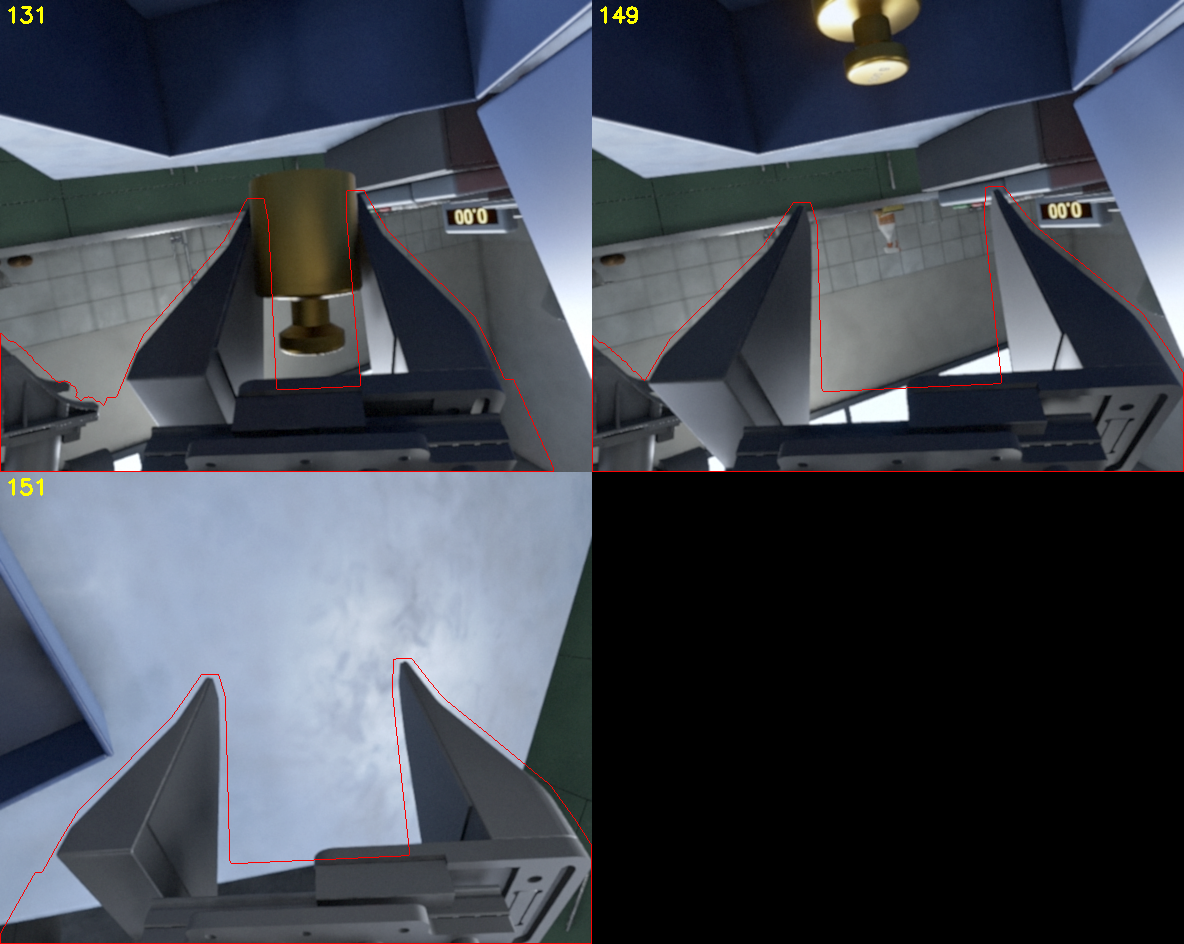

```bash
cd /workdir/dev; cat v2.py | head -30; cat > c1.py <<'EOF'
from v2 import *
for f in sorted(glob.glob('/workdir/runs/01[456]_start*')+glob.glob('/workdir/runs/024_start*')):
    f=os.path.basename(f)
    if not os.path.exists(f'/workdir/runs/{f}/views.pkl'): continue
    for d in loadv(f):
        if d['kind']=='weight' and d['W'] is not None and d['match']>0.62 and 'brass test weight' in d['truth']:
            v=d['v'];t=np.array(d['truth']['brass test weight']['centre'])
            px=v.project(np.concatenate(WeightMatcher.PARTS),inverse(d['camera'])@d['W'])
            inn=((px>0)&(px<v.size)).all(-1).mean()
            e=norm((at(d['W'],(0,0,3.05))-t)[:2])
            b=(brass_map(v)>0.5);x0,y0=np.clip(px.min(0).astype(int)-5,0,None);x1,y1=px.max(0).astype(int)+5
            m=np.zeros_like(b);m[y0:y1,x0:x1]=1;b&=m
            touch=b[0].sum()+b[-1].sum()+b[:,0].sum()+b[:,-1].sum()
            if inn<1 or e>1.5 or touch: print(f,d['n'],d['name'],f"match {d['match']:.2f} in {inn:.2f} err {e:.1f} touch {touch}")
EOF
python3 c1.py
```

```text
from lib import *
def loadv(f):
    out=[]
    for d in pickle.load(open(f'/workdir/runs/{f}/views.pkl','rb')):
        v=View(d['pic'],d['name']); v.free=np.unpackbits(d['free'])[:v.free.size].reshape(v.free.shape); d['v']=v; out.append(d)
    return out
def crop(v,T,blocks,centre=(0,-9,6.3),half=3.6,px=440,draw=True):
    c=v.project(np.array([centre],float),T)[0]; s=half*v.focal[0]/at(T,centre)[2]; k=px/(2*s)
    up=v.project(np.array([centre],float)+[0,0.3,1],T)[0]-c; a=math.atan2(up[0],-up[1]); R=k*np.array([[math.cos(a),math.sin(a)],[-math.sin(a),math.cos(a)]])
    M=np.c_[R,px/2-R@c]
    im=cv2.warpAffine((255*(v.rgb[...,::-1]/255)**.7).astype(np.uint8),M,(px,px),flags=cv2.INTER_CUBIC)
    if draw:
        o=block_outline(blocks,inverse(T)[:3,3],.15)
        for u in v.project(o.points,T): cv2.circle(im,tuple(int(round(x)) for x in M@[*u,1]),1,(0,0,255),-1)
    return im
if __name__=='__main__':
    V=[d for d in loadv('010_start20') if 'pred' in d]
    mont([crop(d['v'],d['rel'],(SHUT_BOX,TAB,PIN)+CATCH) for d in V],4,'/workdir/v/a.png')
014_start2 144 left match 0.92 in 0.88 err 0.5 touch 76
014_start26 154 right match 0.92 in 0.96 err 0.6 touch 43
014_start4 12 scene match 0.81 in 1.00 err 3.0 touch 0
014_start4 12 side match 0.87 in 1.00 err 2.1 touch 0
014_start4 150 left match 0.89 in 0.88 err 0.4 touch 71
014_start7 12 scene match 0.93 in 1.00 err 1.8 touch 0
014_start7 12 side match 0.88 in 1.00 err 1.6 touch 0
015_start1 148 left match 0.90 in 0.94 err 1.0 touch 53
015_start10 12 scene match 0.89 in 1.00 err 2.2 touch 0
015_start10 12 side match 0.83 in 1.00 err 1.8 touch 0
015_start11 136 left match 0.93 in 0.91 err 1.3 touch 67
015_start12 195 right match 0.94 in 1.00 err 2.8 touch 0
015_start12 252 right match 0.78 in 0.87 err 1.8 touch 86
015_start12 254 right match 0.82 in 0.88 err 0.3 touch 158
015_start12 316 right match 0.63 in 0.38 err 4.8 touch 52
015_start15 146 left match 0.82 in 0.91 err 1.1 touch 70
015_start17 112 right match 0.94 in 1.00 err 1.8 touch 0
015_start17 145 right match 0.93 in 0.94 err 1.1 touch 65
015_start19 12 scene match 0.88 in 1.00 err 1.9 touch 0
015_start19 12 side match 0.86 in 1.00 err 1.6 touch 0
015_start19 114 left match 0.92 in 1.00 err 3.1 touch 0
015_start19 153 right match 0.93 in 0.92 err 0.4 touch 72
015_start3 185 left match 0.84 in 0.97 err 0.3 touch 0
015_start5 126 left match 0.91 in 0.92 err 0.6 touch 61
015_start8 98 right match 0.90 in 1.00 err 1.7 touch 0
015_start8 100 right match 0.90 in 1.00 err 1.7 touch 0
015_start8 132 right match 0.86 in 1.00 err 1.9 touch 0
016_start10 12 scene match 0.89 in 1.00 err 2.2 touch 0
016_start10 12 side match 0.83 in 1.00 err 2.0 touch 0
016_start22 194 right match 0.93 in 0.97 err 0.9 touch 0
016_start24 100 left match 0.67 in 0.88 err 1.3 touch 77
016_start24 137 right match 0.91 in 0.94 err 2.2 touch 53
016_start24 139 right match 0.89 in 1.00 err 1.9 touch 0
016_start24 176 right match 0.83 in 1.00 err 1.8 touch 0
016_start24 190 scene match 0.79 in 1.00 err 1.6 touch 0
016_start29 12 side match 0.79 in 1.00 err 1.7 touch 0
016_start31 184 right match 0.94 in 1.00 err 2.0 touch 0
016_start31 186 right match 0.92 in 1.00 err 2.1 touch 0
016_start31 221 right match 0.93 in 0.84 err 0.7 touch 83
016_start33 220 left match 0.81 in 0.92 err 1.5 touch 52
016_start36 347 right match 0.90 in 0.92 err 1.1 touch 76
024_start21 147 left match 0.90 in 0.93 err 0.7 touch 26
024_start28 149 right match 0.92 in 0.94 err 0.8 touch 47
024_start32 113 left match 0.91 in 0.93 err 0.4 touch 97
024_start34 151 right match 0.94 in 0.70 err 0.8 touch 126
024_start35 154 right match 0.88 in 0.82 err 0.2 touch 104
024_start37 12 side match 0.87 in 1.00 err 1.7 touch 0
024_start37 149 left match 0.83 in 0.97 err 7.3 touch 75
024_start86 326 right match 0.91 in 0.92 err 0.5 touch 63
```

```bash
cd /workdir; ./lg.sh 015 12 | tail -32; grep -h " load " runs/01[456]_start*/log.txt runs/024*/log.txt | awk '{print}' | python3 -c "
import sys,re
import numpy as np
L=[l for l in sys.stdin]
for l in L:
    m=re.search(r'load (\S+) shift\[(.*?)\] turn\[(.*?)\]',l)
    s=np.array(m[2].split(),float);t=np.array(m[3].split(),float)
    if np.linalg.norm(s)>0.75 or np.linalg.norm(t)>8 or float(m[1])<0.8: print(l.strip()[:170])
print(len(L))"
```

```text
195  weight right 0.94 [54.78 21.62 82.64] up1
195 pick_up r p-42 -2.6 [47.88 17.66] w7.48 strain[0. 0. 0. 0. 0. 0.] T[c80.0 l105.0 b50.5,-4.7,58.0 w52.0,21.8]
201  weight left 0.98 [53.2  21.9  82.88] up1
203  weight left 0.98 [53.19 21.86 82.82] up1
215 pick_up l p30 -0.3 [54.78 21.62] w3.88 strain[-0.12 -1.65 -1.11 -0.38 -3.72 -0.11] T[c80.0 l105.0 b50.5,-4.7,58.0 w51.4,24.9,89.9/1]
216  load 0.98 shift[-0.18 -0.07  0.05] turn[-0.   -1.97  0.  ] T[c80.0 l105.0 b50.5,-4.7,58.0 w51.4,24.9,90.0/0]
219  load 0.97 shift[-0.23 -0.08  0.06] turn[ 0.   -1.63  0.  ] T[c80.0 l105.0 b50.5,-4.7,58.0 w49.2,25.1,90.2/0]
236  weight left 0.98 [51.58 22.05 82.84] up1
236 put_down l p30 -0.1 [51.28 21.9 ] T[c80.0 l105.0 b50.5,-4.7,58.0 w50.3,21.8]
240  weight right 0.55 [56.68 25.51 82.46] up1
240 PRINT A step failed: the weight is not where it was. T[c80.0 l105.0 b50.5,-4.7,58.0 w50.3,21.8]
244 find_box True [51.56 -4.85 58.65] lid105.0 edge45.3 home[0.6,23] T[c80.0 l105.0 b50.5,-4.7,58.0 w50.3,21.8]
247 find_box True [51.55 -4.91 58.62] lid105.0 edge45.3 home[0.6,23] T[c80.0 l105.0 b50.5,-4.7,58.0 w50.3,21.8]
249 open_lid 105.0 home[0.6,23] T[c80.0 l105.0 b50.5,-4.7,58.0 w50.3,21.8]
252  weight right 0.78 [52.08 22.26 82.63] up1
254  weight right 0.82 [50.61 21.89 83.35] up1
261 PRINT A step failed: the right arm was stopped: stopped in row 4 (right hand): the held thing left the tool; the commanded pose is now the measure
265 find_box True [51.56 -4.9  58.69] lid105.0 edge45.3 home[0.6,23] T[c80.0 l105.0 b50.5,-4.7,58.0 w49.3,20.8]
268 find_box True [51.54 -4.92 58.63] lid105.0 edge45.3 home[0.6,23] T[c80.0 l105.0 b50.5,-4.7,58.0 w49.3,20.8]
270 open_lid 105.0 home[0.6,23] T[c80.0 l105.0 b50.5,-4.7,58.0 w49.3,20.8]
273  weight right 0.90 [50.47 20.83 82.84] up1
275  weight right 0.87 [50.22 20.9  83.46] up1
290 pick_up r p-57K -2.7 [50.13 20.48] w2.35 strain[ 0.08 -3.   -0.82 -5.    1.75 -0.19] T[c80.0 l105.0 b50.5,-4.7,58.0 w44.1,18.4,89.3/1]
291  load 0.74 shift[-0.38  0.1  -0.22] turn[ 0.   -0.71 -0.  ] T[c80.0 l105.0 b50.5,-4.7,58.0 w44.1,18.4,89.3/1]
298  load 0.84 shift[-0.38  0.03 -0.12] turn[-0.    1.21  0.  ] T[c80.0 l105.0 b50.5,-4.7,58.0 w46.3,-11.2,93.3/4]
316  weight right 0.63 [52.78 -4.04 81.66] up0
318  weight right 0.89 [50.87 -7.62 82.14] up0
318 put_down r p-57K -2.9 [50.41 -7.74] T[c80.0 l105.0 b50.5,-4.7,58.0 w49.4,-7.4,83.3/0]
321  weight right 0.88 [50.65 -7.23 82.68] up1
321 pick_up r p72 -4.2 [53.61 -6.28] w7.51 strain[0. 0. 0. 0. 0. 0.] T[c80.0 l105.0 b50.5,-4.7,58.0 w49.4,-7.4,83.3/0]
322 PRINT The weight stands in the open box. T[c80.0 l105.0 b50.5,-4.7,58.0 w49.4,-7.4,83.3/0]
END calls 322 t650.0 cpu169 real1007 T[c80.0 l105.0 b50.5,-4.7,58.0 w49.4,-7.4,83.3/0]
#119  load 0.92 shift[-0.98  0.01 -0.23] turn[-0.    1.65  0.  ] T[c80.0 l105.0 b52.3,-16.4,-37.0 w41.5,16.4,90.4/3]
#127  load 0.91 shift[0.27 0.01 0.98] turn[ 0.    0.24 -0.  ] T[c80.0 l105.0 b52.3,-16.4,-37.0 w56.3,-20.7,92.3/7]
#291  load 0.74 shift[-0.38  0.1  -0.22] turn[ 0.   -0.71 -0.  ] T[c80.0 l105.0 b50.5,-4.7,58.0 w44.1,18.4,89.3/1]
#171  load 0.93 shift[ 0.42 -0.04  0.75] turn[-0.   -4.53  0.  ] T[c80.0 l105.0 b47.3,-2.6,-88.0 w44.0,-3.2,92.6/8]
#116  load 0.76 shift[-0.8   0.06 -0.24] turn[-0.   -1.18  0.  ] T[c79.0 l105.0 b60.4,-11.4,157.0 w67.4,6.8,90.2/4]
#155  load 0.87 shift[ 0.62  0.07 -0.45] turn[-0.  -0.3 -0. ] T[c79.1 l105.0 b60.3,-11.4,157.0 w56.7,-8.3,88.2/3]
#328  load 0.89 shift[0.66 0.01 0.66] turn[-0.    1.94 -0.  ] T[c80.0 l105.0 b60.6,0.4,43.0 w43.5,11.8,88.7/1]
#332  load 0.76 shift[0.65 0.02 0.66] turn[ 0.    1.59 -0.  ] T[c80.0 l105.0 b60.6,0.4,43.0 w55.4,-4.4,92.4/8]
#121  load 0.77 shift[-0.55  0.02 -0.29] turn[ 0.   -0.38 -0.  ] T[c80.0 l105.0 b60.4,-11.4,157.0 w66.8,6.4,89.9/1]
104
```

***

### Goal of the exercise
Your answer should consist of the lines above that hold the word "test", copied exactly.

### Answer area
        if d['kind']=='weight' and d['W'] is not None and d['match']>0.62 and 'brass test weight' in d['truth']:
            v=d['v'];t=np.array(d['truth']['brass test weight']['centre'])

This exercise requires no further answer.